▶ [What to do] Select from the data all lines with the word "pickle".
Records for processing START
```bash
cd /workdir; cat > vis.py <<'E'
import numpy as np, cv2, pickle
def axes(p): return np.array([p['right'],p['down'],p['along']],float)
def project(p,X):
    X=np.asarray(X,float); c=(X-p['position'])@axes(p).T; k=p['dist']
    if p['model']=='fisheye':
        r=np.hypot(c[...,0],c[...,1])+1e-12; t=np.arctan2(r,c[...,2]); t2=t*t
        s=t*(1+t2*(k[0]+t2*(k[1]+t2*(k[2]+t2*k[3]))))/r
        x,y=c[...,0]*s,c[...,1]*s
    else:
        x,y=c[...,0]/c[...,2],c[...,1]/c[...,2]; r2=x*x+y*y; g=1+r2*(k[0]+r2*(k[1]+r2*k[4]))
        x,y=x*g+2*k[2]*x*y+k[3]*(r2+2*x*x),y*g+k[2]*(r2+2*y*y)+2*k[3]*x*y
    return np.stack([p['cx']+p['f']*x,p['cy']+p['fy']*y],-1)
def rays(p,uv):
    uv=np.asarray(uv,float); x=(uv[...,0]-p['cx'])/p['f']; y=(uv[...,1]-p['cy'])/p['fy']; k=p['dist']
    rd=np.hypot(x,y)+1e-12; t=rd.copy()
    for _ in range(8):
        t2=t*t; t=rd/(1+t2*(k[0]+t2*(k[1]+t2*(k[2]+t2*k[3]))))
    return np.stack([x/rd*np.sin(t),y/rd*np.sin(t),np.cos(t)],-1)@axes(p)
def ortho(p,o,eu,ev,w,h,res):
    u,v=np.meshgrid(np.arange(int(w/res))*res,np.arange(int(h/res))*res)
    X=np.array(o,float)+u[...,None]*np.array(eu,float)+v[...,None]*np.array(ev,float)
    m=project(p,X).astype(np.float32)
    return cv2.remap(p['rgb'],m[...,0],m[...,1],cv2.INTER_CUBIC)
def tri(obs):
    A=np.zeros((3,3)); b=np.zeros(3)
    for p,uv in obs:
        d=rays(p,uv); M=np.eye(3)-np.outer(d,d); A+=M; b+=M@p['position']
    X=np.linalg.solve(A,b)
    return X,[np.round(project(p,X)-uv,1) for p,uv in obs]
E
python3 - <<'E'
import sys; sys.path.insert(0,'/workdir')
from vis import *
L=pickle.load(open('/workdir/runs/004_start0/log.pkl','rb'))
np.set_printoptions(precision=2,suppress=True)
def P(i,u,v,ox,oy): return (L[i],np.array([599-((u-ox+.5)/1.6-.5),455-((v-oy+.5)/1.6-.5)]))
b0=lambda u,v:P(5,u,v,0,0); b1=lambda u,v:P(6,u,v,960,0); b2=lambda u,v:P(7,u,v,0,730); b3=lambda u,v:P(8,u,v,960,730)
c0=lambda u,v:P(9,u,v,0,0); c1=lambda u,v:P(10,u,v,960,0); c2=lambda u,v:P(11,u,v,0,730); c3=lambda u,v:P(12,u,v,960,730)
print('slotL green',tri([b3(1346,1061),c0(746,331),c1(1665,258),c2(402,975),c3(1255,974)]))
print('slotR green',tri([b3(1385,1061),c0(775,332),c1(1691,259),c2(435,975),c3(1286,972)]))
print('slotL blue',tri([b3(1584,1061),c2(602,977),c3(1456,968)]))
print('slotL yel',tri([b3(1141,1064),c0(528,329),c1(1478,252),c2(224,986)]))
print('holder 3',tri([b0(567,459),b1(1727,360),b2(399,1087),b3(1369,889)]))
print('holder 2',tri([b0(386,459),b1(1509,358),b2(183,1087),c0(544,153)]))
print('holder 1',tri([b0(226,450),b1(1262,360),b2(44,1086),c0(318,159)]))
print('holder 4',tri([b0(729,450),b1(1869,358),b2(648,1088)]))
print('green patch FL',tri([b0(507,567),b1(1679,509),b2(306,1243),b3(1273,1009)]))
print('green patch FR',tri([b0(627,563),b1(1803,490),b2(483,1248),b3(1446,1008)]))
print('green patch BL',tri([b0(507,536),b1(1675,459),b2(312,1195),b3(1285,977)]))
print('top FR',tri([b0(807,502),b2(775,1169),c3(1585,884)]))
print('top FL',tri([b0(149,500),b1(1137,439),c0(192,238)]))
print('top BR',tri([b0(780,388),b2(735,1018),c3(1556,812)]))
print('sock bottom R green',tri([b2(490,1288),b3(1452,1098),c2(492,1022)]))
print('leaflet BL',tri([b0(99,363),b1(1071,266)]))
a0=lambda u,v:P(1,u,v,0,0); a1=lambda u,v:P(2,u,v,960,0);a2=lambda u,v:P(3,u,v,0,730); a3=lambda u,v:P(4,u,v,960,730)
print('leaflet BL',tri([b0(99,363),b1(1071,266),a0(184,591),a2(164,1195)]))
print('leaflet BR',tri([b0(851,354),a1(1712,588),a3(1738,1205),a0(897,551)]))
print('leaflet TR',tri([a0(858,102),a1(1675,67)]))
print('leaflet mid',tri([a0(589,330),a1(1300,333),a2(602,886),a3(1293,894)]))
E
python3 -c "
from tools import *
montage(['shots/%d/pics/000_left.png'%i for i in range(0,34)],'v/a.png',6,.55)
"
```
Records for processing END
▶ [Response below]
import numpy as np, cv2, pickle
L=pickle.load(open('/workdir/runs/004_start0/log.pkl','rb'))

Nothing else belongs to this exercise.